Towards a Consensus View of the Future Security Environment, 2001-2025, November
2000
Chapter Eight Toward a Consensus Scenario
If you wish to live a life free from sorrow, think of what is going to happen as if it had already happened. Thus, there is a degree of irony in the gentle chiding found in a recent future security environment scenario assessment effort: "Even in the U.S. Government's Quadrennial Defense Review (QDR) process the emphasis is less on alternative futures in scenario development and more focused on the articulation of future force planning challenges."496 As suggested in earlier chapters, it may be that comprehensive defense reviews do not need to develop a separate--presumably novel--process for developing alternative future scenarios. Obviously, there is no lack of ongoing alternative futures projects from which to choose. Rather, comprehensive defense reviews need to be able to utilize the results of these competing, and sometimes conflicting projects in a way that provides for common conclusions and, at the same time, permits--better still, requires--the consideration of alternative views. Constructing a Consensus Scenario Having identified the current points of consensus appropriate for consideration in the QDR 2001 process, the task is to present these findings in a useful format. Constructing a consensus scenario that identifies a baseline common view of the expected future to create a logical starting point. This new baseline would replace the QDR 1997 assumptions about the future.
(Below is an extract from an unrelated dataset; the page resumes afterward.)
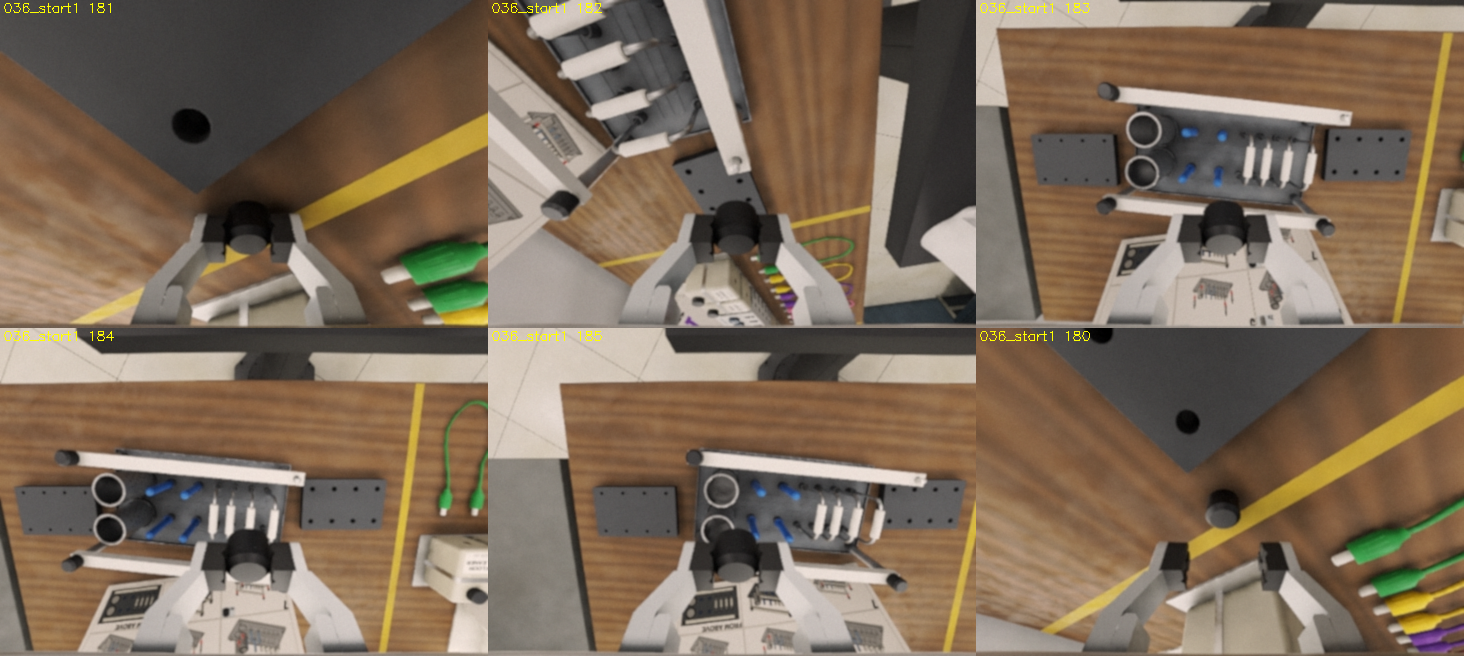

However, QDR 1997 is included as a source so that the new baseline can be seen as much as a revision as a replacement. Upon this new baseline can be added the contentious issues and potential outliers/wildcards. The alternative views of the dissenters can then be used as conceptual excursions from the baseline. By means of these excursions, policy decisions based on the consensus scenario can be evaluated in terms of their ability to hedge against alternative futures.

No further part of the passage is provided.